[Haskell-cafe] ANNOUNCE: MFlow 3.0
Alberto G. Corona
agocorona at gmail.com
Wed Jul 10 00:41:59 CEST 2013
The third version of MFlow is out.
http://hackage.haskell.org/package/MFlow
MFlow is an all-heterodox web application framework, but very haskellish.
Now MFlow support restful URLs. It is the first stateful web framework to
my knowledge that supports it. The type safe routes are implicitly
expressed as normal monadic code within a navigation monad. The application
look as a normal imperative console application, but the navigation monad
goes back and forth to match the path of the URL. The user has control of
the state, that can roll-back or not when the navigation goes back
depending on the application needs.

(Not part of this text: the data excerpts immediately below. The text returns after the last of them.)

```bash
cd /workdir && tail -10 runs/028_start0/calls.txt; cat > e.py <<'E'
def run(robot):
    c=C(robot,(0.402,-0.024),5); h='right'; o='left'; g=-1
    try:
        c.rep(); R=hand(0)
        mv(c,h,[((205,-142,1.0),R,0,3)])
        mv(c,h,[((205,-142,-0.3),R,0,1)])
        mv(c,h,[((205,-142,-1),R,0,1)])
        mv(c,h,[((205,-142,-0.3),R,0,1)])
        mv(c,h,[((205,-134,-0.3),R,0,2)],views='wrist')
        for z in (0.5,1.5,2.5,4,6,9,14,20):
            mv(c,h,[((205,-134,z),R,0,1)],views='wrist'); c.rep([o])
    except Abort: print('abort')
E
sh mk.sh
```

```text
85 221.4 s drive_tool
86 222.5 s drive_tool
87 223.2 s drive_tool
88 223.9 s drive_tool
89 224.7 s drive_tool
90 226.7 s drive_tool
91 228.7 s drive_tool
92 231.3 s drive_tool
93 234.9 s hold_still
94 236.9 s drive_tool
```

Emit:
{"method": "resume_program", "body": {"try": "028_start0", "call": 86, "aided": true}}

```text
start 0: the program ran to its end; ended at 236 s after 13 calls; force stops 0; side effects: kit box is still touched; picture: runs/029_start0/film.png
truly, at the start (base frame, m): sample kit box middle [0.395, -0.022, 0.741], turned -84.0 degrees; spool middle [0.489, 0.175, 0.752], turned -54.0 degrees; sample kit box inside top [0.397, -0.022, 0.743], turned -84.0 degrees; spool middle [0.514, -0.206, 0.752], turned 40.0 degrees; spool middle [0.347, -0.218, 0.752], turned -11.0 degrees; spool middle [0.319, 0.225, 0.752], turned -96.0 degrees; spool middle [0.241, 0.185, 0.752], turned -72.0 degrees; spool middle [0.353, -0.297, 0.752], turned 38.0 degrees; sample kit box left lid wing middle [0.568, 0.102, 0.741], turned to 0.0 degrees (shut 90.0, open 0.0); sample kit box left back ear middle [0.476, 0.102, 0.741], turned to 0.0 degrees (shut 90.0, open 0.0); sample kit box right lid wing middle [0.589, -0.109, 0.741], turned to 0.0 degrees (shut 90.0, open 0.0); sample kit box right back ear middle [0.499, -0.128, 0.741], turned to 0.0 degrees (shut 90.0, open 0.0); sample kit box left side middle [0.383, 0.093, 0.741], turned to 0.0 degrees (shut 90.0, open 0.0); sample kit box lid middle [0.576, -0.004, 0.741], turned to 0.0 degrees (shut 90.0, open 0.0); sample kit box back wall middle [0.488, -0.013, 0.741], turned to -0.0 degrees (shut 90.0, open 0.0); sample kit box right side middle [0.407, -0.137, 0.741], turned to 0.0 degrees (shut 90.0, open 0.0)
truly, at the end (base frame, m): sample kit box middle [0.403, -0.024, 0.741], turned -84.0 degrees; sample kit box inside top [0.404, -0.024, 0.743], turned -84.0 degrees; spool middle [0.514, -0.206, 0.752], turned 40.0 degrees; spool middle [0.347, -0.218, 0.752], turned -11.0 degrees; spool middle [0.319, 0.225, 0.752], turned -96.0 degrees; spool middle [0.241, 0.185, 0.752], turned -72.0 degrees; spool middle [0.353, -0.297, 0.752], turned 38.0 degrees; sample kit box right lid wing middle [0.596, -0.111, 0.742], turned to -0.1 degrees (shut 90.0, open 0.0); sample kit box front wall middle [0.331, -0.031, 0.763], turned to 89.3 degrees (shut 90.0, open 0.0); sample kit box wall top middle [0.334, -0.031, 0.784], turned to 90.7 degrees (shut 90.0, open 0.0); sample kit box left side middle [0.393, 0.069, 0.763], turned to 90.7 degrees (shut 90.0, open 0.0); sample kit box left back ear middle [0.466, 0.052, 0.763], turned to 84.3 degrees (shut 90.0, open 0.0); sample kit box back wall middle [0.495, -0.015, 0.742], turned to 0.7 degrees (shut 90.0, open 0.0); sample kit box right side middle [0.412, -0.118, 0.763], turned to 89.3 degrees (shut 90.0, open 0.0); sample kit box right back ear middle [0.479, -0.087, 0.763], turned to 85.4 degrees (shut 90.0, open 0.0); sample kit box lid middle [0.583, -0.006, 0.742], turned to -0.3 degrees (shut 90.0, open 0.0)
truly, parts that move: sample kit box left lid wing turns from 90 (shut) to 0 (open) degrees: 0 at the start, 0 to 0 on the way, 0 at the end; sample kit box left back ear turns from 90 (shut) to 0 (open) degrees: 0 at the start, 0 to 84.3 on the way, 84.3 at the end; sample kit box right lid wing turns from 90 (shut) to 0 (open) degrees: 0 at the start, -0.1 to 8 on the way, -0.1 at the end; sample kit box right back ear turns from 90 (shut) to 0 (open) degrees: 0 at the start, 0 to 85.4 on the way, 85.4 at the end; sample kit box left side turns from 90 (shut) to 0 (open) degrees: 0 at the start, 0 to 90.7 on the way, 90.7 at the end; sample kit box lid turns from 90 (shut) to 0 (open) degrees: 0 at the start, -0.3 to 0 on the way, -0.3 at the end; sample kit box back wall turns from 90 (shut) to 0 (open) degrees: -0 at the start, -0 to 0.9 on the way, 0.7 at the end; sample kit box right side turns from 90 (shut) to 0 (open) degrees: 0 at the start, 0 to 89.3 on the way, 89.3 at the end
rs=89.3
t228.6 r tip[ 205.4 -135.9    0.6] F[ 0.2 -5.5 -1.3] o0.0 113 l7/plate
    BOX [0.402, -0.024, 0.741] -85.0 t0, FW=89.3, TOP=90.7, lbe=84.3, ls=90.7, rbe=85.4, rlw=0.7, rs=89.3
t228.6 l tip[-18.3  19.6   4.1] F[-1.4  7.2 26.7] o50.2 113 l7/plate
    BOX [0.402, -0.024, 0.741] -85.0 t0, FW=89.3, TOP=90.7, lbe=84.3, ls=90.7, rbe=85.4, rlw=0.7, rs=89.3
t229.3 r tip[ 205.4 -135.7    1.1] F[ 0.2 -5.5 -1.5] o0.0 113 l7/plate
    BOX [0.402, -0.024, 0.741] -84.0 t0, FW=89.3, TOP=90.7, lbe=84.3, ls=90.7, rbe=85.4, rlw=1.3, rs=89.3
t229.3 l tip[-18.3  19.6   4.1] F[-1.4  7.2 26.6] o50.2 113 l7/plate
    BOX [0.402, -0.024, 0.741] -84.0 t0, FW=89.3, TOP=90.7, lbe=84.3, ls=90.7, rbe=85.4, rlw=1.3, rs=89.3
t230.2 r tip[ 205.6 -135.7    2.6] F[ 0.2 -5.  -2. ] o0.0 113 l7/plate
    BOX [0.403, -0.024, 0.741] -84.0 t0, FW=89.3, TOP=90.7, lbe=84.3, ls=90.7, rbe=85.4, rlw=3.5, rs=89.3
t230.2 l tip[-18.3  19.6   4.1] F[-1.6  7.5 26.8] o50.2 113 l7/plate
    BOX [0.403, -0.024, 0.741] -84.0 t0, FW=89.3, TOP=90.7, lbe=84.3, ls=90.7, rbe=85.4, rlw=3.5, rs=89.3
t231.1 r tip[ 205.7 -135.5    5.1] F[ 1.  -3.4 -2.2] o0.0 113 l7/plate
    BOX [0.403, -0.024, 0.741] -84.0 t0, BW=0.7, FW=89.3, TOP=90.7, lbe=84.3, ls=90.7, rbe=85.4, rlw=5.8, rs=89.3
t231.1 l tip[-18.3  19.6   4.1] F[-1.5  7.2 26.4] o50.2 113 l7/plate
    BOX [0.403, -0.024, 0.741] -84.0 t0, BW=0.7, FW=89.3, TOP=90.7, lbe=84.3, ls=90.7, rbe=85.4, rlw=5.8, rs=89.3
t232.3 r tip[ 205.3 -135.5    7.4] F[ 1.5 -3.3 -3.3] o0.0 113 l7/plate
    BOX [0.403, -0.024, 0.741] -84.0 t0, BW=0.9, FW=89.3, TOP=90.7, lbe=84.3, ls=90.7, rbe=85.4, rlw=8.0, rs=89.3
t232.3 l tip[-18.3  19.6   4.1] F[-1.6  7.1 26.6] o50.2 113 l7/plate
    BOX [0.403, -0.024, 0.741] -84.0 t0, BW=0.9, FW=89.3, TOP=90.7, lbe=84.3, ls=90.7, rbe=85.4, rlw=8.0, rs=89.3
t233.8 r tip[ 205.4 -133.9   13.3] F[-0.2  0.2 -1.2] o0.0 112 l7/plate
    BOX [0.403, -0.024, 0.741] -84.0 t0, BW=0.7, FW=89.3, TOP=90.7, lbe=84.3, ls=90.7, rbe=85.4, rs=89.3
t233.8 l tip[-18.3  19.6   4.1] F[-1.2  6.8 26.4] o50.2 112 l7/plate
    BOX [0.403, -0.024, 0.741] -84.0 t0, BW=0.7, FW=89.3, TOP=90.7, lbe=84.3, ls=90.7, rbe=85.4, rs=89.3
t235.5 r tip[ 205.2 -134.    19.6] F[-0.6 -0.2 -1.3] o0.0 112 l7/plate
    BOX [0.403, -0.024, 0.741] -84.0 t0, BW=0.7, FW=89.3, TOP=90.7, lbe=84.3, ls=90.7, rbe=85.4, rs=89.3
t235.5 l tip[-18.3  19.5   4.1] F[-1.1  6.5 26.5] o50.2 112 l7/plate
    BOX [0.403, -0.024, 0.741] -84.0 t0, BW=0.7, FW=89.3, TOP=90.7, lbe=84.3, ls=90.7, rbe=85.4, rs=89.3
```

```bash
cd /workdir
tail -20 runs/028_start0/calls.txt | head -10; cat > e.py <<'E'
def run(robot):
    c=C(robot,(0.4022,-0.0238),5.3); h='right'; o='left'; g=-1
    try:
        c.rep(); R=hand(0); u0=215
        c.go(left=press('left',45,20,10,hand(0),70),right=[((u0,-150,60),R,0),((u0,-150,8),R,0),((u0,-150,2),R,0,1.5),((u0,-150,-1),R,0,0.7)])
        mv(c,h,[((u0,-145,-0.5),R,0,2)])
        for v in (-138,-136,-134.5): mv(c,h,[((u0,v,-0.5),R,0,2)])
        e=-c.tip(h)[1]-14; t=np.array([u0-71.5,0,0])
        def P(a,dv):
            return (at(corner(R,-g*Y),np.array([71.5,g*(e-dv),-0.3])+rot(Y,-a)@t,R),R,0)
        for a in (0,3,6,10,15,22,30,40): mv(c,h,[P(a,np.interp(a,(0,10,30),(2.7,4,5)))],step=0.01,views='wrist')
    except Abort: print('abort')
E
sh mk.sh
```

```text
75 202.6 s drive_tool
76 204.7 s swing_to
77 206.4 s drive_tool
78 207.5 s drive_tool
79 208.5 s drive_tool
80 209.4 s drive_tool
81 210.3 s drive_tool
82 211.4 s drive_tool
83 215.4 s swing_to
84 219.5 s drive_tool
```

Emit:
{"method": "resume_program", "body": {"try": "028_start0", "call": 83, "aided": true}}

The state is in the form of normal
Haskell variables In a monadic computation, with the weird addition of
backtracking.
The menu of the application below is implemented as an imperative-like
syntax, but the application navigate forward and backward to synchronize
with the requests of the web browser:
http://mflowdemo.herokuapp.com/
This version support in-page flows.
What is that? look at this example:
http://mflowdemo.herokuapp.com/noscript/fviewmonad
These flows are implemented as formlets with a monad instance, and
callbacks which change the look. I call them "widgets":
http://haskell-web.blogspot.com.es/2013/06/the-promising-land-of-monadic-formlets.html
Each page may have many of these active widgets, each one running their
own flow. These widgets refresh themselves trough Ajax if they are enclosed
in the primitive "autoRefresh". If there is no Ajax or JavaScript
available, they gracefully degrade by refreshing the entire page:
http://mflowdemo.herokuapp.com/noscript/combination
http://haskell-web.blogspot.com.es/2013/06/and-finally-widget-auto-refreshing.html
The page flows and the multiflow idea was inspired in
Seaside<http://www.seaside.st/>,
a great Smalltalk web framework and adapted to the pure recursive nature of
Haskell and the formlets.
It also support some JQuery widgets integrated: modal and not modal
dialogs, datePicker and other active widgets that handle other widgets.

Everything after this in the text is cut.